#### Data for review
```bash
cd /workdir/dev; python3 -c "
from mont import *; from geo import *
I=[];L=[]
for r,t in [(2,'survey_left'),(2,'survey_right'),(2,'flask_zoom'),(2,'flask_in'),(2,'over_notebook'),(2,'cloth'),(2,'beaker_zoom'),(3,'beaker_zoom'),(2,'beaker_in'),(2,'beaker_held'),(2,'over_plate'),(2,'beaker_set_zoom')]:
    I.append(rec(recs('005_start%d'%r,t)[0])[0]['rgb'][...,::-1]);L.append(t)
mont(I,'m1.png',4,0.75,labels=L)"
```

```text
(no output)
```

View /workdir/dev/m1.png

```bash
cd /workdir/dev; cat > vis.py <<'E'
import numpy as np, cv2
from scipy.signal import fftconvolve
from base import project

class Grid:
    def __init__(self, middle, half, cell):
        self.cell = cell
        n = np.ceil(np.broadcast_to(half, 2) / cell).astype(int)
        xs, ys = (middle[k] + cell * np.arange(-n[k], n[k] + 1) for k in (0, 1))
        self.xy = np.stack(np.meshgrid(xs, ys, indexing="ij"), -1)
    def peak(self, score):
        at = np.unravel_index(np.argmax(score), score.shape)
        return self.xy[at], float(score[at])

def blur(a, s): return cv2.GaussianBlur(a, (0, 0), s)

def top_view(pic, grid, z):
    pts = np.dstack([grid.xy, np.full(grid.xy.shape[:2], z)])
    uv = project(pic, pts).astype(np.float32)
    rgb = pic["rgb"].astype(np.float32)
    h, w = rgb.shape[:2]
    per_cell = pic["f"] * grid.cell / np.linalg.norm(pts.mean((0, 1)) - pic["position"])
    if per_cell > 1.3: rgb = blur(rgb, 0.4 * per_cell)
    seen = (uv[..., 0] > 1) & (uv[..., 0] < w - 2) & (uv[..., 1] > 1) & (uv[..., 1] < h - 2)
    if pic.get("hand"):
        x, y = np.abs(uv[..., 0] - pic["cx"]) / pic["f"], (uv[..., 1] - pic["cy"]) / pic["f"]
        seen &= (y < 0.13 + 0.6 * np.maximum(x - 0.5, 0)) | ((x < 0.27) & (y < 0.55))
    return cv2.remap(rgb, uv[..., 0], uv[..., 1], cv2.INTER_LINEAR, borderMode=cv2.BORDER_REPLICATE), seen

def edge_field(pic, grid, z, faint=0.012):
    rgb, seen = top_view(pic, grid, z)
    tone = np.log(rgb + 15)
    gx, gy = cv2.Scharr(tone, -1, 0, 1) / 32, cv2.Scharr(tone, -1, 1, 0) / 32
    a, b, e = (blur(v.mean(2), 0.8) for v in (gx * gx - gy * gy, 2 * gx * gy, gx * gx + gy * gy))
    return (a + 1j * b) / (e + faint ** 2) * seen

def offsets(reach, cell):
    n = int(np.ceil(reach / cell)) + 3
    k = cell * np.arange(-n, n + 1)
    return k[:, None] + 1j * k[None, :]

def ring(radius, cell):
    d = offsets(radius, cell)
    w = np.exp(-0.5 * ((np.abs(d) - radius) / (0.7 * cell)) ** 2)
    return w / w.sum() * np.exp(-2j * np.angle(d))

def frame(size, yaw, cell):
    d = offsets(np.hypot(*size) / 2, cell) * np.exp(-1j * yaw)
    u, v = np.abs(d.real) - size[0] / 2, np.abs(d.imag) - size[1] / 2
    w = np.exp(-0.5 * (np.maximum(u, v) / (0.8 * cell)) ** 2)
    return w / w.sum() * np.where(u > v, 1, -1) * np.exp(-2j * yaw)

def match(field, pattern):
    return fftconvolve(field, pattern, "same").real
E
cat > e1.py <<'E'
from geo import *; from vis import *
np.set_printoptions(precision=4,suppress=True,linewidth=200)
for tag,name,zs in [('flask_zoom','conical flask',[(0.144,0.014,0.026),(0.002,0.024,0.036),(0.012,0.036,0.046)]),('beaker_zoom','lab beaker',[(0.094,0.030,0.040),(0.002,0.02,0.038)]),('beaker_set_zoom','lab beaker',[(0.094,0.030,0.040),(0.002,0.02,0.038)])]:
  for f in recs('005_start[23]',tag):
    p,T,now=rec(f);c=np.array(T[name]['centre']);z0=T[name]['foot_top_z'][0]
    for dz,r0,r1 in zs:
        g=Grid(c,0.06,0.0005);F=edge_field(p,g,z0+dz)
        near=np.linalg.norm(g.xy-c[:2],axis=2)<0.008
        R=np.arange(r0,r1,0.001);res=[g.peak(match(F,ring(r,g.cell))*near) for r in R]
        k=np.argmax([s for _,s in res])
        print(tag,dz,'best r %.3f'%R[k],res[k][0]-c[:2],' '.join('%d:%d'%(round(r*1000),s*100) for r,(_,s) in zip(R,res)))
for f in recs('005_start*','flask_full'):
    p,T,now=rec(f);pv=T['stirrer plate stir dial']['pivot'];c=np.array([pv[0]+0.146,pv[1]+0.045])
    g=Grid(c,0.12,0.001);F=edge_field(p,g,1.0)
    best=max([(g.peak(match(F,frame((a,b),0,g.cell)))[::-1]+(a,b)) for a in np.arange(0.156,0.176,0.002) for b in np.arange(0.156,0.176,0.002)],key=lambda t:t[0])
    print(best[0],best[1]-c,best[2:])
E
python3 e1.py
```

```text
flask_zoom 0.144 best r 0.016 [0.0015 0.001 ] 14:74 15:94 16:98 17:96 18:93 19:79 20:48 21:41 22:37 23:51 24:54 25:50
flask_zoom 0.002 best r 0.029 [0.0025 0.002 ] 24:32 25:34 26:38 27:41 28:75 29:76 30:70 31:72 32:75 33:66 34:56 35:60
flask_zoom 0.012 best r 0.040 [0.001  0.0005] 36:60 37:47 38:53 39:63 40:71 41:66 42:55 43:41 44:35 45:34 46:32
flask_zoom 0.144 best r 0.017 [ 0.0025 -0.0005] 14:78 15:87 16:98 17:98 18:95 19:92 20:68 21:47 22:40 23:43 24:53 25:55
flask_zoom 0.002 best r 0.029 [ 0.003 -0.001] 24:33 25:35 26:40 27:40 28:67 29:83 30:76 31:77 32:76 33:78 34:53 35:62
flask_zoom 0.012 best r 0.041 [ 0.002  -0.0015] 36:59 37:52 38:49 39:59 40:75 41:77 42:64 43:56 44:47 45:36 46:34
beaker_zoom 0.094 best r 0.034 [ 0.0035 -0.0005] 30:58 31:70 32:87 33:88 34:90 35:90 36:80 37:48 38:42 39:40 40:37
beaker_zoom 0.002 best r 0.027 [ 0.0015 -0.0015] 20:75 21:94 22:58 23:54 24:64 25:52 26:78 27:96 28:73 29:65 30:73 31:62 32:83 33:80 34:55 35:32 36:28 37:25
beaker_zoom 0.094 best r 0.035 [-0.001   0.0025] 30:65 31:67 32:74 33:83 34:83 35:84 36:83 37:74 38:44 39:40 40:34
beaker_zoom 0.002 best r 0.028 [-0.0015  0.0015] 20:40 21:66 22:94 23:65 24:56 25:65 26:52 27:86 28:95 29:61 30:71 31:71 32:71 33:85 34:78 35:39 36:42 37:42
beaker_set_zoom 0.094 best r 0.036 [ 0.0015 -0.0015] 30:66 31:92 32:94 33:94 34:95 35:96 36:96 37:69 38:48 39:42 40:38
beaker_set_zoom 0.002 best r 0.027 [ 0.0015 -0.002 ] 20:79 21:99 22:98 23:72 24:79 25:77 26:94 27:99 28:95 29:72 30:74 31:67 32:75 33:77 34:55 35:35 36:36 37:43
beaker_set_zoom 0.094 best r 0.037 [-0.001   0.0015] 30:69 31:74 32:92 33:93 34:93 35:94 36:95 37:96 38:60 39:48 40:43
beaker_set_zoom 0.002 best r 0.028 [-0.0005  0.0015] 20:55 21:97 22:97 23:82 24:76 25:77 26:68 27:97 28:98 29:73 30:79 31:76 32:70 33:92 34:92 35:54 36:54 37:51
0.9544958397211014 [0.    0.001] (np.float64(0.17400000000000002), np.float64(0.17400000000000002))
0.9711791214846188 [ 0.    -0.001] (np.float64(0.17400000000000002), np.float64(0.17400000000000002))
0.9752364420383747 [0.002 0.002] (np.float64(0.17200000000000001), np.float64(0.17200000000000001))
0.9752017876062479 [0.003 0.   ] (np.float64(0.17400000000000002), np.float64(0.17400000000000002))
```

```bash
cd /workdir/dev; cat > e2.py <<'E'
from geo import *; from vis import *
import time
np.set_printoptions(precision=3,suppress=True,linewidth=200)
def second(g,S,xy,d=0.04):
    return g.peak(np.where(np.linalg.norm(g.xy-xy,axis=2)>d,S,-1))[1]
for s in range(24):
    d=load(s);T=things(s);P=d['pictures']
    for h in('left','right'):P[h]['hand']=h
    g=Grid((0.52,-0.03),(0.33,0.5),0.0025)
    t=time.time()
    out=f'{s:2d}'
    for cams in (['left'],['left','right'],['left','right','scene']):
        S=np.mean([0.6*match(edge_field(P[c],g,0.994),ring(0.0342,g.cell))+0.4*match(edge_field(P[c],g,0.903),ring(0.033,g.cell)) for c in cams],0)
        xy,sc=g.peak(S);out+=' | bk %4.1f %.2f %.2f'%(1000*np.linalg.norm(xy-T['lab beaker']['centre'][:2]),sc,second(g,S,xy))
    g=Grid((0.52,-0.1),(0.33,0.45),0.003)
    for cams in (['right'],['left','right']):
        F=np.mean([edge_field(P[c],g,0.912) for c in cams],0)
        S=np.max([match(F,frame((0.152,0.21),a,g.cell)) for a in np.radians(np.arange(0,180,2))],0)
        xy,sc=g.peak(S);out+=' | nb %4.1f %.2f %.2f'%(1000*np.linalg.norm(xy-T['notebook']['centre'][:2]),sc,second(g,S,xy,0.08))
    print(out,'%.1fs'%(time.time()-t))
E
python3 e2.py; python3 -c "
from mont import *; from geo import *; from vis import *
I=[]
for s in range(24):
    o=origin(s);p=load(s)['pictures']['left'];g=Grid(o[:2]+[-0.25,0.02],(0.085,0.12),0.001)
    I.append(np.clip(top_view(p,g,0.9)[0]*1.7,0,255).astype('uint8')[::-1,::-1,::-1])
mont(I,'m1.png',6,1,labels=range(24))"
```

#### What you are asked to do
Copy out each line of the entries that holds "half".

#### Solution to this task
    def __init__(self, middle, half, cell):
        n = np.ceil(np.broadcast_to(half, 2) / cell).astype(int)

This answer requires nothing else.